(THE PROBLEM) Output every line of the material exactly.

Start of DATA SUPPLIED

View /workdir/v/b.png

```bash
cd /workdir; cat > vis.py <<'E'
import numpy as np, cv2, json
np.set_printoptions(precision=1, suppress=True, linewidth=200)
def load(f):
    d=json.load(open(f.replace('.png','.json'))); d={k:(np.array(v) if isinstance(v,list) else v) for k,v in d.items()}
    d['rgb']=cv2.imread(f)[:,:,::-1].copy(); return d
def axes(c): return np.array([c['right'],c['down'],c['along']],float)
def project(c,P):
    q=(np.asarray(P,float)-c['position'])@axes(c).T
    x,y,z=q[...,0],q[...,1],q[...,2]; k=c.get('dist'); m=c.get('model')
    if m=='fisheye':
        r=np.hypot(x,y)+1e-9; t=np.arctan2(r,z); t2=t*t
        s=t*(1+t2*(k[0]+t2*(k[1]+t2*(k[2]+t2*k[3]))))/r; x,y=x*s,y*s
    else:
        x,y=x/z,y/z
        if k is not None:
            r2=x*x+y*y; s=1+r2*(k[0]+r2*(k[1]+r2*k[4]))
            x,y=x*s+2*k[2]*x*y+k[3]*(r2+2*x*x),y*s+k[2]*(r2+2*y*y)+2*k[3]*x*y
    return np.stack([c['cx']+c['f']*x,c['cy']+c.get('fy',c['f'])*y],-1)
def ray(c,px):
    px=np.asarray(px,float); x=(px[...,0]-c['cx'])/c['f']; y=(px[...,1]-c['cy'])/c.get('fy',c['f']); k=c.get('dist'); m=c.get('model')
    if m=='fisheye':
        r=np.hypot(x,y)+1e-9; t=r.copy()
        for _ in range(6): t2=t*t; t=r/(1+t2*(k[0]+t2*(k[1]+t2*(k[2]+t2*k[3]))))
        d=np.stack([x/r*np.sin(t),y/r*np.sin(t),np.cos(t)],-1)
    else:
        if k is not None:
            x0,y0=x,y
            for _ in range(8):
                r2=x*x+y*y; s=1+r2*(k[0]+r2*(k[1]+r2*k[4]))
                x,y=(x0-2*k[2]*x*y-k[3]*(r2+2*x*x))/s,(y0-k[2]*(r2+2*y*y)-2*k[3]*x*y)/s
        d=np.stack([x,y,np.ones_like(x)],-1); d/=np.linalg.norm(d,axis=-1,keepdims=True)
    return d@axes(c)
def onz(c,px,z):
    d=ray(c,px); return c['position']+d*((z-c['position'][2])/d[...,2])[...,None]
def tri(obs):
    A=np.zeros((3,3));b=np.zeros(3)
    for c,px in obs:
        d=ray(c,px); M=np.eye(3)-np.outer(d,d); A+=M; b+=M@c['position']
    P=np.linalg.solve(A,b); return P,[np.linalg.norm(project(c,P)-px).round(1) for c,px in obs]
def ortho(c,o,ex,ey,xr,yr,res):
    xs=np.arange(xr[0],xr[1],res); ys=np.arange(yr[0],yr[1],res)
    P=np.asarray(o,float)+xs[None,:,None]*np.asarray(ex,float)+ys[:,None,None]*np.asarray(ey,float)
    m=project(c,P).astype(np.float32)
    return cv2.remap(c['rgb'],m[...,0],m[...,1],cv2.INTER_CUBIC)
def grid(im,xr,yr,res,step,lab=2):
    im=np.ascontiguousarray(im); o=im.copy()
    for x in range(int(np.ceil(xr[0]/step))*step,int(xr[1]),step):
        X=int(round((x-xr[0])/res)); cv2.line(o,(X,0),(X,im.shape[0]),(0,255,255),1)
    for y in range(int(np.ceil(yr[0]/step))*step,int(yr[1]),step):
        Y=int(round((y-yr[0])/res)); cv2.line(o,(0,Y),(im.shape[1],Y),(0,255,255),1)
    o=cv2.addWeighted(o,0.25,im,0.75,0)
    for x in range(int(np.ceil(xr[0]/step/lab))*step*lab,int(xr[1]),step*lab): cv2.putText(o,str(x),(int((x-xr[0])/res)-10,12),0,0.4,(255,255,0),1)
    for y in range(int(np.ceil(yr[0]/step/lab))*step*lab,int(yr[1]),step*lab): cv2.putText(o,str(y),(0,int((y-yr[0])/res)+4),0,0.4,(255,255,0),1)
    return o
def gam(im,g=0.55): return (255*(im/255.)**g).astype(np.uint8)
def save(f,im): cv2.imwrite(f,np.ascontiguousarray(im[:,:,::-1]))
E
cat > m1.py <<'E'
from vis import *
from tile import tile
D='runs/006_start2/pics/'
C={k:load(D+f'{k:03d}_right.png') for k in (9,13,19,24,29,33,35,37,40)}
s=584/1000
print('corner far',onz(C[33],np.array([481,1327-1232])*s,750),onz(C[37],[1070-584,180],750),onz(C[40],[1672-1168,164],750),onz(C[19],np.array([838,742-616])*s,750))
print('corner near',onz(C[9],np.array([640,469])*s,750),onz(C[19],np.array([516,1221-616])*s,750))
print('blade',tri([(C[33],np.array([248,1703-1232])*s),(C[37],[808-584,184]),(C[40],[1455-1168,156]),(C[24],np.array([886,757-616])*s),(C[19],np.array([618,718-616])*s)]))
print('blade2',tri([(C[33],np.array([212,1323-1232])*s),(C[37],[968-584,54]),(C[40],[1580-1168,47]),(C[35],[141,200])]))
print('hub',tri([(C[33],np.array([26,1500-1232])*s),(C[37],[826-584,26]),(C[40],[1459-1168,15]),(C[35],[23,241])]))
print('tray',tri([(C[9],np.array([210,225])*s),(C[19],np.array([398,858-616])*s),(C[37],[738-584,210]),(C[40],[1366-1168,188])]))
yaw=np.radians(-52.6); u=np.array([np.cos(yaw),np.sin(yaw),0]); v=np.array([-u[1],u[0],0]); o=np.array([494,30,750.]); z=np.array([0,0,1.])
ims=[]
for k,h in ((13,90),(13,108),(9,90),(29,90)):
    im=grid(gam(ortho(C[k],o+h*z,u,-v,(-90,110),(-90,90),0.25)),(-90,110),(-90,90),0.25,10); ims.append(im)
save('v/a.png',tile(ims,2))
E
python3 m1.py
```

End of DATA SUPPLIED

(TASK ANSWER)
View /workdir/v/b.png

```bash
cd /workdir; cat > vis.py <<'E'
import numpy as np, cv2, json
np.set_printoptions(precision=1, suppress=True, linewidth=200)
def load(f):
    d=json.load(open(f.replace('.png','.json'))); d={k:(np.array(v) if isinstance(v,list) else v) for k,v in d.items()}
    d['rgb']=cv2.imread(f)[:,:,::-1].copy(); return d
def axes(c): return np.array([c['right'],c['down'],c['along']],float)
def project(c,P):
    q=(np.asarray(P,float)-c['position'])@axes(c).T
    x,y,z=q[...,0],q[...,1],q[...,2]; k=c.get('dist'); m=c.get('model')
    if m=='fisheye':
        r=np.hypot(x,y)+1e-9; t=np.arctan2(r,z); t2=t*t
        s=t*(1+t2*(k[0]+t2*(k[1]+t2*(k[2]+t2*k[3]))))/r; x,y=x*s,y*s
    else:
        x,y=x/z,y/z
        if k is not None:
            r2=x*x+y*y; s=1+r2*(k[0]+r2*(k[1]+r2*k[4]))
            x,y=x*s+2*k[2]*x*y+k[3]*(r2+2*x*x),y*s+k[2]*(r2+2*y*y)+2*k[3]*x*y
    return np.stack([c['cx']+c['f']*x,c['cy']+c.get('fy',c['f'])*y],-1)
def ray(c,px):
    px=np.asarray(px,float); x=(px[...,0]-c['cx'])/c['f']; y=(px[...,1]-c['cy'])/c.get('fy',c['f']); k=c.get('dist'); m=c.get('model')
    if m=='fisheye':
        r=np.hypot(x,y)+1e-9; t=r.copy()
        for _ in range(6): t2=t*t; t=r/(1+t2*(k[0]+t2*(k[1]+t2*(k[2]+t2*k[3]))))
        d=np.stack([x/r*np.sin(t),y/r*np.sin(t),np.cos(t)],-1)
    else:
        if k is not None:
            x0,y0=x,y
            for _ in range(8):
                r2=x*x+y*y; s=1+r2*(k[0]+r2*(k[1]+r2*k[4]))
                x,y=(x0-2*k[2]*x*y-k[3]*(r2+2*x*x))/s,(y0-k[2]*(r2+2*y*y)-2*k[3]*x*y)/s
        d=np.stack([x,y,np.ones_like(x)],-1); d/=np.linalg.norm(d,axis=-1,keepdims=True)
    return d@axes(c)
def onz(c,px,z):
    d=ray(c,px); return c['position']+d*((z-c['position'][2])/d[...,2])[...,None]
def tri(obs):
    A=np.zeros((3,3));b=np.zeros(3)
    for c,px in obs:
        d=ray(c,px); M=np.eye(3)-np.outer(d,d); A+=M; b+=M@c['position']
    P=np.linalg.solve(A,b); return P,[np.linalg.norm(project(c,P)-px).round(1) for c,px in obs]
def ortho(c,o,ex,ey,xr,yr,res):
    xs=np.arange(xr[0],xr[1],res); ys=np.arange(yr[0],yr[1],res)
    P=np.asarray(o,float)+xs[None,:,None]*np.asarray(ex,float)+ys[:,None,None]*np.asarray(ey,float)
    m=project(c,P).astype(np.float32)
    return cv2.remap(c['rgb'],m[...,0],m[...,1],cv2.INTER_CUBIC)
def grid(im,xr,yr,res,step,lab=2):
    im=np.ascontiguousarray(im); o=im.copy()
    for x in range(int(np.ceil(xr[0]/step))*step,int(xr[1]),step):
        X=int(round((x-xr[0])/res)); cv2.line(o,(X,0),(X,im.shape[0]),(0,255,255),1)
    for y in range(int(np.ceil(yr[0]/step))*step,int(yr[1]),step):
        Y=int(round((y-yr[0])/res)); cv2.line(o,(0,Y),(im.shape[1],Y),(0,255,255),1)
    o=cv2.addWeighted(o,0.25,im,0.75,0)
    for x in range(int(np.ceil(xr[0]/step/lab))*step*lab,int(xr[1]),step*lab): cv2.putText(o,str(x),(int((x-xr[0])/res)-10,12),0,0.4,(255,255,0),1)
    for y in range(int(np.ceil(yr[0]/step/lab))*step*lab,int(yr[1]),step*lab): cv2.putText(o,str(y),(0,int((y-yr[0])/res)+4),0,0.4,(255,255,0),1)
    return o
def gam(im,g=0.55): return (255*(im/255.)**g).astype(np.uint8)
def save(f,im): cv2.imwrite(f,np.ascontiguousarray(im[:,:,::-1]))
E
cat > m1.py <<'E'
from vis import *
from tile import tile
D='runs/006_start2/pics/'
C={k:load(D+f'{k:03d}_right.png') for k in (9,13,19,24,29,33,35,37,40)}
s=584/1000
print('corner far',onz(C[33],np.array([481,1327-1232])*s,750),onz(C[37],[1070-584,180],750),onz(C[40],[1672-1168,164],750),onz(C[19],np.array([838,742-616])*s,750))
print('corner near',onz(C[9],np.array([640,469])*s,750),onz(C[19],np.array([516,1221-616])*s,750))
print('blade',tri([(C[33],np.array([248,1703-1232])*s),(C[37],[808-584,184]),(C[40],[1455-1168,156]),(C[24],np.array([886,757-616])*s),(C[19],np.array([618,718-616])*s)]))
print('blade2',tri([(C[33],np.array([212,1323-1232])*s),(C[37],[968-584,54]),(C[40],[1580-1168,47]),(C[35],[141,200])]))
print('hub',tri([(C[33],np.array([26,1500-1232])*s),(C[37],[826-584,26]),(C[40],[1459-1168,15]),(C[35],[23,241])]))
print('tray',tri([(C[9],np.array([210,225])*s),(C[19],np.array([398,858-616])*s),(C[37],[738-584,210]),(C[40],[1366-1168,188])]))
yaw=np.radians(-52.6); u=np.array([np.cos(yaw),np.sin(yaw),0]); v=np.array([-u[1],u[0],0]); o=np.array([494,30,750.]); z=np.array([0,0,1.])
ims=[]
for k,h in ((13,90),(13,108),(9,90),(29,90)):
    im=grid(gam(ortho(C[k],o+h*z,u,-v,(-90,110),(-90,90),0.25)),(-90,110),(-90,90),0.25,10); ims.append(im)
save('v/a.png',tile(ims,2))
E
python3 m1.py
```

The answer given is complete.